The view that Russia’s position is a product of devious cunning assumes that Russia has made itself indispensable to both sides – or, as Cohen less charitably put it, “has created a problem and then offered to negotiate a solution.” Russia can wring concessions from the West in exchange for not selling Iran the S-300, safe in the knowledge that Iran knows it cannot get the weapons anywhere else – no matter how angry officials like general Monsourian get.

From the Western point of view, Russia’s position on the S-300 is only a reflection of its frustrating non-commitment on the question of Iran’s nuclear program. “Russia holds the key to the nuclear question in two ways: first of all, it wields a veto at the UN Security Council, and if Russia agrees to new sanctions, China is unlikely to stand in the way,” said Mark Fitzpatrick, a senior fellow in non-proliferation at the International Institute for Strategic Studies. “Secondly, Russia has the greatest leverage over Iran in terms of a close relationship and military sales.
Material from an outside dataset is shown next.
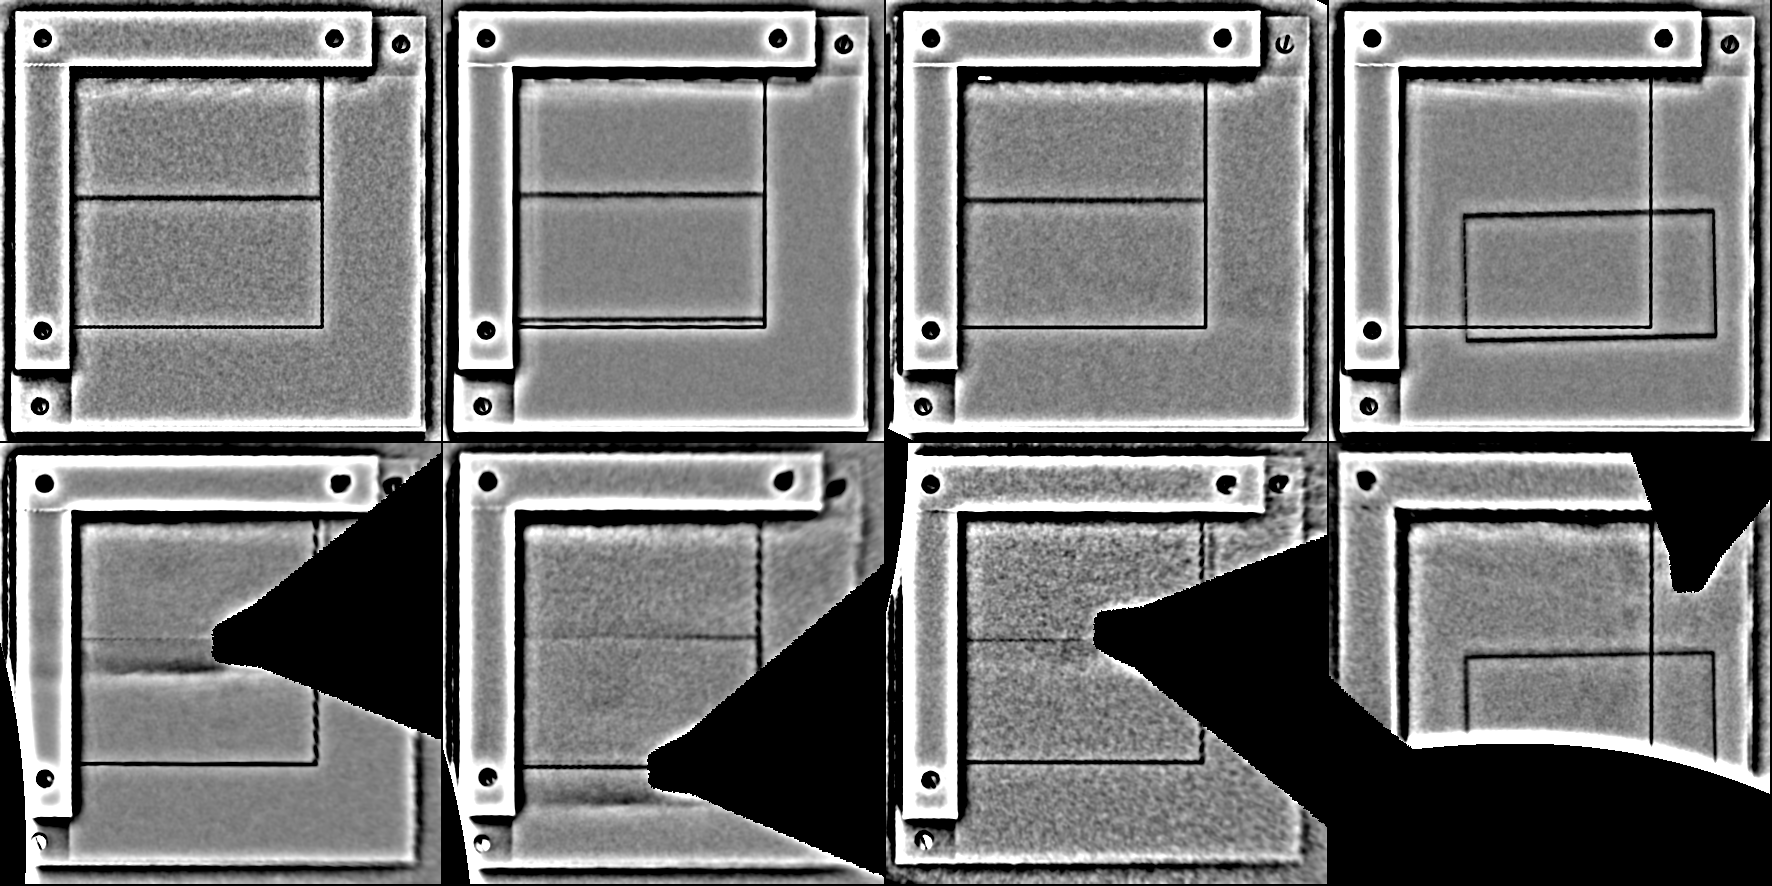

But maintaining the status quo suits Russia; tension in the region keeps oil prices high, and it denies the United States a solution to a pressing problem. And even without the S-300, Iran relies on Russia for a great deal of military supplies.”

Russia, then, appears to be doing extremely well out of playing Iran and the West off against each other. Or is it? The implication that Russia is willing to break deals that the United States happens to disapprove of could seriously affect its arms export business no only with Iran, but with other countries as well. Nor is its near monopoly on Iranian demand as secure as some analysts assume. “Other, less controversial customers are asking whether Russia is a reliable contractor,” said Lukyanov. “And just suppose the nuclear issue is resolved tomorrow. It would be politically acceptable for other countries to sell arms to Iran, and the Iranians would immediately start buying from other suppliers because Russia hadn’t the courage to fulfill its obligations.”

Nor is Russia’s caution on sanctions necessarily as manipulative as it looks, argues Lukyanov. “Iran is a very important neighbor whose influence in Central Asia is growing. And there is at least one ongoing conflict between the two –over the status of the Caspian Sea – that has not been resolved,” he said. “For Russia to disturb its relationship with Iran would be a very serious decision.”